Rodjaraeg Wattanapanit is a Thai free speech activist and bookstore owner. She was a co-founder of the organisation Creating Awareness for Enhanced Democracy (abbreviated CAFÉ Democracy), an organization based out of her bookstore that aims to facilitate the free exchange of ideas. In 2016 she received the International Women of Courage Award.

== Life and activism ==
Rodjaraeg is from Mae Hong Son. She graduated from Payap University in Chiang Mai, Thailand. She holds a degree in business administration. Before engaging in free speech activism, she worked to raise money for forestry conservation. She worked in this capacity for Community Forest Support Group, a non-governmental organization.
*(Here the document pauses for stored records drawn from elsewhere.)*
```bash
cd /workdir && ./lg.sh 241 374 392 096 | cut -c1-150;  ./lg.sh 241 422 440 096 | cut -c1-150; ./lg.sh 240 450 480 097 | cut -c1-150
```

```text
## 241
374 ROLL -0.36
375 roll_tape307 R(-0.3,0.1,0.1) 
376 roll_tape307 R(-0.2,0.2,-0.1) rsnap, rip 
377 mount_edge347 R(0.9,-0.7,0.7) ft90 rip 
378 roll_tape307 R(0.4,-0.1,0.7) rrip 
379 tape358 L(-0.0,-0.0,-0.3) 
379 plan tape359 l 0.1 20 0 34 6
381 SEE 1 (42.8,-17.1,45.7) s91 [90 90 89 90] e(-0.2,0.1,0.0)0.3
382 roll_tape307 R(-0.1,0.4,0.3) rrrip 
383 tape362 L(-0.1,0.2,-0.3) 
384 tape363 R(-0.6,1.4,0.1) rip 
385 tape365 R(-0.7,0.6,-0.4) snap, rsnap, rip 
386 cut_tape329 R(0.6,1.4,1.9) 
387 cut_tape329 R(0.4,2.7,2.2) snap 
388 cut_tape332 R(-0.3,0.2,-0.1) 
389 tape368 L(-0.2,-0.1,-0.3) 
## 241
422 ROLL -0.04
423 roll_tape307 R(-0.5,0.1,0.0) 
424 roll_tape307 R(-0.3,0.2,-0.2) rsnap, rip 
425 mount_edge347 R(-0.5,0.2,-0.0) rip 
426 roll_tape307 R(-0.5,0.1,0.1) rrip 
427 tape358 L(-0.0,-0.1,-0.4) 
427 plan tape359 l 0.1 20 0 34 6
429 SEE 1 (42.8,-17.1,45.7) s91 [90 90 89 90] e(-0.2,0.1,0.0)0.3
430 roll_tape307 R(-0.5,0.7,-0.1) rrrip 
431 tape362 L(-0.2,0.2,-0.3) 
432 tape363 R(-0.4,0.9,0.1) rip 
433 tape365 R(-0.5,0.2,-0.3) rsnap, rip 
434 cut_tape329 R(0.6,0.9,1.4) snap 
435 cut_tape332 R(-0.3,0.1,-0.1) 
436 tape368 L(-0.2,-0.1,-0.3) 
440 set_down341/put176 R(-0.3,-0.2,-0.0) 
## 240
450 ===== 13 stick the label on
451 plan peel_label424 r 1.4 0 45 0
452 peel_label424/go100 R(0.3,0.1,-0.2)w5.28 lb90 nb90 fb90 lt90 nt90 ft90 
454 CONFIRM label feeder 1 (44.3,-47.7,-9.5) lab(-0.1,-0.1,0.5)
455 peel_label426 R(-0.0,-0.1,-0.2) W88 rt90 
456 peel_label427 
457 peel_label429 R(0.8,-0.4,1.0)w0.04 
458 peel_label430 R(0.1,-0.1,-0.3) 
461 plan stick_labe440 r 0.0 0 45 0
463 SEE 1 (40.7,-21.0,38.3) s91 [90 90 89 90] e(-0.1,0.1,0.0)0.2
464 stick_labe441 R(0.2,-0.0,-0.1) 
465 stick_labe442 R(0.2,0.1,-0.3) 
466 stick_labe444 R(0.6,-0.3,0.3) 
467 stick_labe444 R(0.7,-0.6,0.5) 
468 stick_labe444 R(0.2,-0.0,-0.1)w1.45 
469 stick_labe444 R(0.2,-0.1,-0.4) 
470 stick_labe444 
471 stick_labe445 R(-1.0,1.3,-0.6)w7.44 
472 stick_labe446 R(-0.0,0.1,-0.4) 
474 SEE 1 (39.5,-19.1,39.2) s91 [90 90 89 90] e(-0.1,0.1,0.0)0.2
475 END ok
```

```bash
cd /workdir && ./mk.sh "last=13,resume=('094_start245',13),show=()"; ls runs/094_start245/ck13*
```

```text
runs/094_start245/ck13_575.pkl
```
In October 2011, Rodjaraeg started the bookstore Book Re:public with Pinkaew Luangaramsri, an anthropologist at Chiang Mai University. After the 2014 Thai coup d'état, the new government forced Book Re:public to close. Wattanapanit was repeatedly brought to military camps (first Kawila Army Camp in Chiang Mai, then the Army Central Command) to pressure her to close the bookstore, and was made to sign an agreement pledging not to engage in political activity as a precondition for her release.

After one year, Rodjaraeg re-opened her bookstore, which also functioned as a forum for debate and a community center.

In 2016, Rodjaraeg won the International Women of Courage Award from the United States Department of State, making her the first Thai woman to win that award.